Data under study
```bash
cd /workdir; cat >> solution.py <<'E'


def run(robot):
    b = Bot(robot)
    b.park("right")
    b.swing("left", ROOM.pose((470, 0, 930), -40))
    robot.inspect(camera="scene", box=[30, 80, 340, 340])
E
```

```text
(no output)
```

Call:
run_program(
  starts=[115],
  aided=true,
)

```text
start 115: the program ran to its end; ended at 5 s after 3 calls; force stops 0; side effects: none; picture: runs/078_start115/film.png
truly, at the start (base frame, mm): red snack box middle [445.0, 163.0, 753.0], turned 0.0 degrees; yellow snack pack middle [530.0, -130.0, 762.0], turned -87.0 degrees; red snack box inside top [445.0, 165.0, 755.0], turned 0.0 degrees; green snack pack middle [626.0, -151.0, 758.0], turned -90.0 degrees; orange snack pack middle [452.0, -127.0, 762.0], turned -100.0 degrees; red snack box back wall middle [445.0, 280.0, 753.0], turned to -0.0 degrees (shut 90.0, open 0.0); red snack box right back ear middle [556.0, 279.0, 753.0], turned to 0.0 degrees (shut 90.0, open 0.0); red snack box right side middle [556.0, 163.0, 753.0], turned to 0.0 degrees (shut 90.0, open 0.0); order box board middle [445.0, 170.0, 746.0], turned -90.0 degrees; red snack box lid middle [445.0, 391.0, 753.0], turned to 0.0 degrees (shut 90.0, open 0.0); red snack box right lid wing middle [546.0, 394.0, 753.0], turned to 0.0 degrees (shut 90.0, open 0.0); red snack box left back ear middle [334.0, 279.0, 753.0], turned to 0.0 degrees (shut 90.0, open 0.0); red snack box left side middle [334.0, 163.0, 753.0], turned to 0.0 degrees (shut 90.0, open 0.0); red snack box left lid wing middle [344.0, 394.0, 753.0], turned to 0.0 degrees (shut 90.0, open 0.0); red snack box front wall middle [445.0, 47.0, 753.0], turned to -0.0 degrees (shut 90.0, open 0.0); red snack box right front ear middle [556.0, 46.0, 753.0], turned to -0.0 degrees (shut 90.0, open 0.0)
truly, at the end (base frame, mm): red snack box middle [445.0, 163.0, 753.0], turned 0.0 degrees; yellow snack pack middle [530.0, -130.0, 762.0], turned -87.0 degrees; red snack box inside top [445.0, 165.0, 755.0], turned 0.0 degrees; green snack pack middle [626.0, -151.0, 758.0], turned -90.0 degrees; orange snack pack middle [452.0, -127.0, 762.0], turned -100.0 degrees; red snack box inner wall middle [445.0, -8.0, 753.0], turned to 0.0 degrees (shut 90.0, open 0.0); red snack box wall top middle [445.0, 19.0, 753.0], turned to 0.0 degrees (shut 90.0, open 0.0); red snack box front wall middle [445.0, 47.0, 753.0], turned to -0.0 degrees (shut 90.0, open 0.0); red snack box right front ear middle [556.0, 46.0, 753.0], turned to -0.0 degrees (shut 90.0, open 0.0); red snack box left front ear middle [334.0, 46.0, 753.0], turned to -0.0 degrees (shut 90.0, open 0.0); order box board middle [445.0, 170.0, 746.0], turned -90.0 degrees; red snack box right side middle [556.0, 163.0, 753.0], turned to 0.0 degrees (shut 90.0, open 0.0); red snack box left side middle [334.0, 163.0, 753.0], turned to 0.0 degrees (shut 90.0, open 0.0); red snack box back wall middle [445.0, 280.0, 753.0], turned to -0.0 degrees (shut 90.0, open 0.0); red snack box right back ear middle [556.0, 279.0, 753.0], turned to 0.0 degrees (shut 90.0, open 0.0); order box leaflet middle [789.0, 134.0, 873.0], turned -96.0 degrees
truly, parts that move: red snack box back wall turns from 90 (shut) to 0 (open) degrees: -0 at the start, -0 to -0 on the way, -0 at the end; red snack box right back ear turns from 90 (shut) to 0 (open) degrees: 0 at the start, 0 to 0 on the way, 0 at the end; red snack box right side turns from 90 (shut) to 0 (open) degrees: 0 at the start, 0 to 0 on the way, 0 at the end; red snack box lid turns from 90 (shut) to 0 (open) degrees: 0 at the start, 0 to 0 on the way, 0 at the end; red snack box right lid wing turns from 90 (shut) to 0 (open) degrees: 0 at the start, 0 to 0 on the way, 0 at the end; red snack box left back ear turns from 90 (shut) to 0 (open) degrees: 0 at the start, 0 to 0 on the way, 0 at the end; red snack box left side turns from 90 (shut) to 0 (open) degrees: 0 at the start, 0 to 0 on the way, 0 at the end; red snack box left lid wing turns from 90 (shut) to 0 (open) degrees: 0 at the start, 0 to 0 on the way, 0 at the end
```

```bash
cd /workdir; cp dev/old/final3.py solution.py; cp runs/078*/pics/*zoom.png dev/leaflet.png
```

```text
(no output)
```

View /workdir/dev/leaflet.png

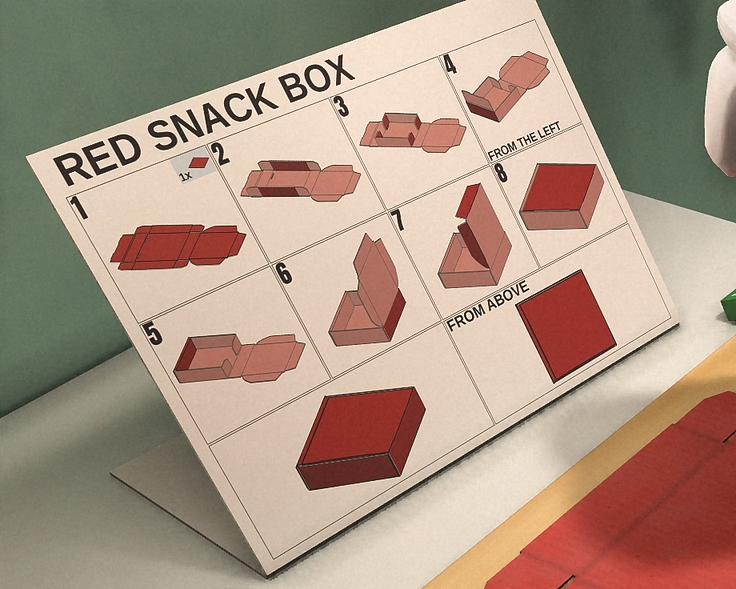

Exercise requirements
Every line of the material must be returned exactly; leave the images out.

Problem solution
```bash
cd /workdir; cat >> solution.py <<'E'


def run(robot):
    b = Bot(robot)
    b.park("right")
    b.swing("left", ROOM.pose((470, 0, 930), -40))
    robot.inspect(camera="scene", box=[30, 80, 340, 340])
E
```

```text
(no output)
```

Call:
run_program(
  starts=[115],
  aided=true,
)

```text
start 115: the program ran to its end; ended at 5 s after 3 calls; force stops 0; side effects: none; picture: runs/078_start115/film.png
truly, at the start (base frame, mm): red snack box middle [445.0, 163.0, 753.0], turned 0.0 degrees; yellow snack pack middle [530.0, -130.0, 762.0], turned -87.0 degrees; red snack box inside top [445.0, 165.0, 755.0], turned 0.0 degrees; green snack pack middle [626.0, -151.0, 758.0], turned -90.0 degrees; orange snack pack middle [452.0, -127.0, 762.0], turned -100.0 degrees; red snack box back wall middle [445.0, 280.0, 753.0], turned to -0.0 degrees (shut 90.0, open 0.0); red snack box right back ear middle [556.0, 279.0, 753.0], turned to 0.0 degrees (shut 90.0, open 0.0); red snack box right side middle [556.0, 163.0, 753.0], turned to 0.0 degrees (shut 90.0, open 0.0); order box board middle [445.0, 170.0, 746.0], turned -90.0 degrees; red snack box lid middle [445.0, 391.0, 753.0], turned to 0.0 degrees (shut 90.0, open 0.0); red snack box right lid wing middle [546.0, 394.0, 753.0], turned to 0.0 degrees (shut 90.0, open 0.0); red snack box left back ear middle [334.0, 279.0, 753.0], turned to 0.0 degrees (shut 90.0, open 0.0); red snack box left side middle [334.0, 163.0, 753.0], turned to 0.0 degrees (shut 90.0, open 0.0); red snack box left lid wing middle [344.0, 394.0, 753.0], turned to 0.0 degrees (shut 90.0, open 0.0); red snack box front wall middle [445.0, 47.0, 753.0], turned to -0.0 degrees (shut 90.0, open 0.0); red snack box right front ear middle [556.0, 46.0, 753.0], turned to -0.0 degrees (shut 90.0, open 0.0)
truly, at the end (base frame, mm): red snack box middle [445.0, 163.0, 753.0], turned 0.0 degrees; yellow snack pack middle [530.0, -130.0, 762.0], turned -87.0 degrees; red snack box inside top [445.0, 165.0, 755.0], turned 0.0 degrees; green snack pack middle [626.0, -151.0, 758.0], turned -90.0 degrees; orange snack pack middle [452.0, -127.0, 762.0], turned -100.0 degrees; red snack box inner wall middle [445.0, -8.0, 753.0], turned to 0.0 degrees (shut 90.0, open 0.0); red snack box wall top middle [445.0, 19.0, 753.0], turned to 0.0 degrees (shut 90.0, open 0.0); red snack box front wall middle [445.0, 47.0, 753.0], turned to -0.0 degrees (shut 90.0, open 0.0); red snack box right front ear middle [556.0, 46.0, 753.0], turned to -0.0 degrees (shut 90.0, open 0.0); red snack box left front ear middle [334.0, 46.0, 753.0], turned to -0.0 degrees (shut 90.0, open 0.0); order box board middle [445.0, 170.0, 746.0], turned -90.0 degrees; red snack box right side middle [556.0, 163.0, 753.0], turned to 0.0 degrees (shut 90.0, open 0.0); red snack box left side middle [334.0, 163.0, 753.0], turned to 0.0 degrees (shut 90.0, open 0.0); red snack box back wall middle [445.0, 280.0, 753.0], turned to -0.0 degrees (shut 90.0, open 0.0); red snack box right back ear middle [556.0, 279.0, 753.0], turned to 0.0 degrees (shut 90.0, open 0.0); order box leaflet middle [789.0, 134.0, 873.0], turned -96.0 degrees
truly, parts that move: red snack box back wall turns from 90 (shut) to 0 (open) degrees: -0 at the start, -0 to -0 on the way, -0 at the end; red snack box right back ear turns from 90 (shut) to 0 (open) degrees: 0 at the start, 0 to 0 on the way, 0 at the end; red snack box right side turns from 90 (shut) to 0 (open) degrees: 0 at the start, 0 to 0 on the way, 0 at the end; red snack box lid turns from 90 (shut) to 0 (open) degrees: 0 at the start, 0 to 0 on the way, 0 at the end; red snack box right lid wing turns from 90 (shut) to 0 (open) degrees: 0 at the start, 0 to 0 on the way, 0 at the end; red snack box left back ear turns from 90 (shut) to 0 (open) degrees: 0 at the start, 0 to 0 on the way, 0 at the end; red snack box left side turns from 90 (shut) to 0 (open) degrees: 0 at the start, 0 to 0 on the way, 0 at the end; red snack box left lid wing turns from 90 (shut) to 0 (open) degrees: 0 at the start, 0 to 0 on the way, 0 at the end
```

```bash
cd /workdir; cp dev/old/final3.py solution.py; cp runs/078*/pics/*zoom.png dev/leaflet.png
```

```text
(no output)
```

View /workdir/dev/leaflet.png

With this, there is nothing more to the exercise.